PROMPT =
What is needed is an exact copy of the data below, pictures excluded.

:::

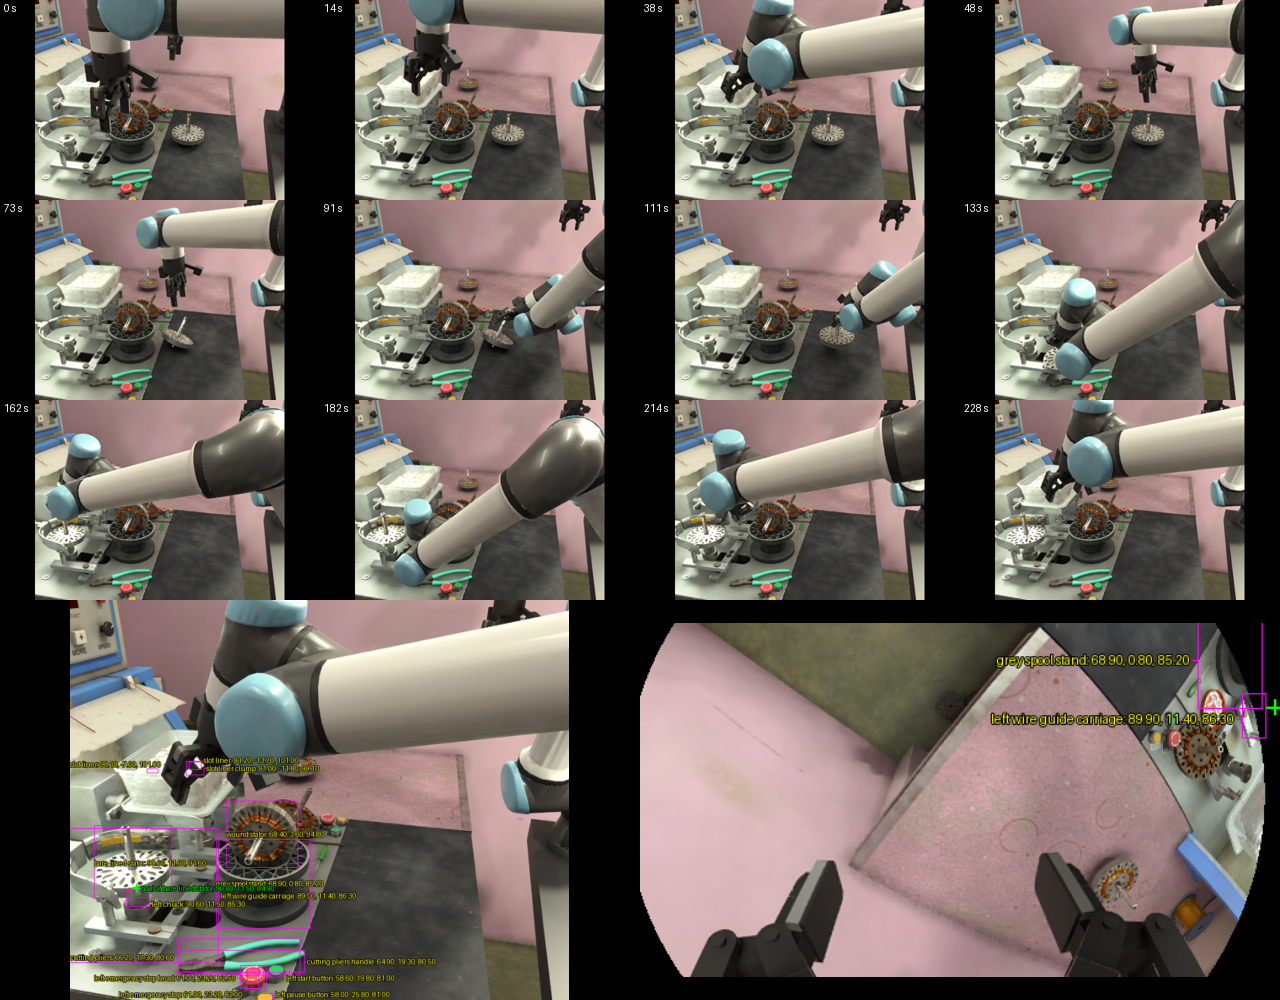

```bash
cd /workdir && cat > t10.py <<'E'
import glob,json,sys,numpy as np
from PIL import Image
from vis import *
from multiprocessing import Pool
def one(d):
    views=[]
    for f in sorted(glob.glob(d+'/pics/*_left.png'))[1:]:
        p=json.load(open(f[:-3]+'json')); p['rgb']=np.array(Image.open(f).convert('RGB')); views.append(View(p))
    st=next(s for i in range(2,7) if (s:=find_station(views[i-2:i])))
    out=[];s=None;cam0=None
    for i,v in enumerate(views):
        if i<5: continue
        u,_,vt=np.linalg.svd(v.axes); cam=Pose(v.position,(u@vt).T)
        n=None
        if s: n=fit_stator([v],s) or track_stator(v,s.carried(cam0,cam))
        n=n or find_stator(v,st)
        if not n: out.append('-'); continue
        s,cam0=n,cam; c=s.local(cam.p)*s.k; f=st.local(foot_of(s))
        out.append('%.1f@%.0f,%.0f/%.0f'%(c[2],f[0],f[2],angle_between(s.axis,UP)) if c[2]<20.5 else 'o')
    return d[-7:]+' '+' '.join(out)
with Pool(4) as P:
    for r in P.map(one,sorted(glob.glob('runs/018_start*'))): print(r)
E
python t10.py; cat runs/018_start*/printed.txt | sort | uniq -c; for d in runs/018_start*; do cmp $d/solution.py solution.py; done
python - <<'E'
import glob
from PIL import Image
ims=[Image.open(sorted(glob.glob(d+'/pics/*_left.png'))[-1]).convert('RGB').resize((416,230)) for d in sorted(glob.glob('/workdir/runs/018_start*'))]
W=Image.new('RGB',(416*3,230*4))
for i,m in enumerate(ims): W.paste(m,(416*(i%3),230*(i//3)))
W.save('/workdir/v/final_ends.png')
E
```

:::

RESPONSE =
```bash
cd /workdir && cat > t10.py <<'E'
import glob,json,sys,numpy as np
from PIL import Image
from vis import *
from multiprocessing import Pool
def one(d):
    views=[]
    for f in sorted(glob.glob(d+'/pics/*_left.png'))[1:]:
        p=json.load(open(f[:-3]+'json')); p['rgb']=np.array(Image.open(f).convert('RGB')); views.append(View(p))
    st=next(s for i in range(2,7) if (s:=find_station(views[i-2:i])))
    out=[];s=None;cam0=None
    for i,v in enumerate(views):
        if i<5: continue
        u,_,vt=np.linalg.svd(v.axes); cam=Pose(v.position,(u@vt).T)
        n=None
        if s: n=fit_stator([v],s) or track_stator(v,s.carried(cam0,cam))
        n=n or find_stator(v,st)
        if not n: out.append('-'); continue
        s,cam0=n,cam; c=s.local(cam.p)*s.k; f=st.local(foot_of(s))
        out.append('%.1f@%.0f,%.0f/%.0f'%(c[2],f[0],f[2],angle_between(s.axis,UP)) if c[2]<20.5 else 'o')
    return d[-7:]+' '+' '.join(out)
with Pool(4) as P:
    for r in P.map(one,sorted(glob.glob('runs/018_start*'))): print(r)
E
python t10.py; cat runs/018_start*/printed.txt | sort | uniq -c; for d in runs/018_start*; do cmp $d/solution.py solution.py; done
python - <<'E'
import glob
from PIL import Image
ims=[Image.open(sorted(glob.glob(d+'/pics/*_left.png'))[-1]).convert('RGB').resize((416,230)) for d in sorted(glob.glob('/workdir/runs/018_start*'))]
W=Image.new('RGB',(416*3,230*4))
for i,m in enumerate(ims): W.paste(m,(416*(i%3),230*(i//3)))
W.save('/workdir/v/final_ends.png')
E
```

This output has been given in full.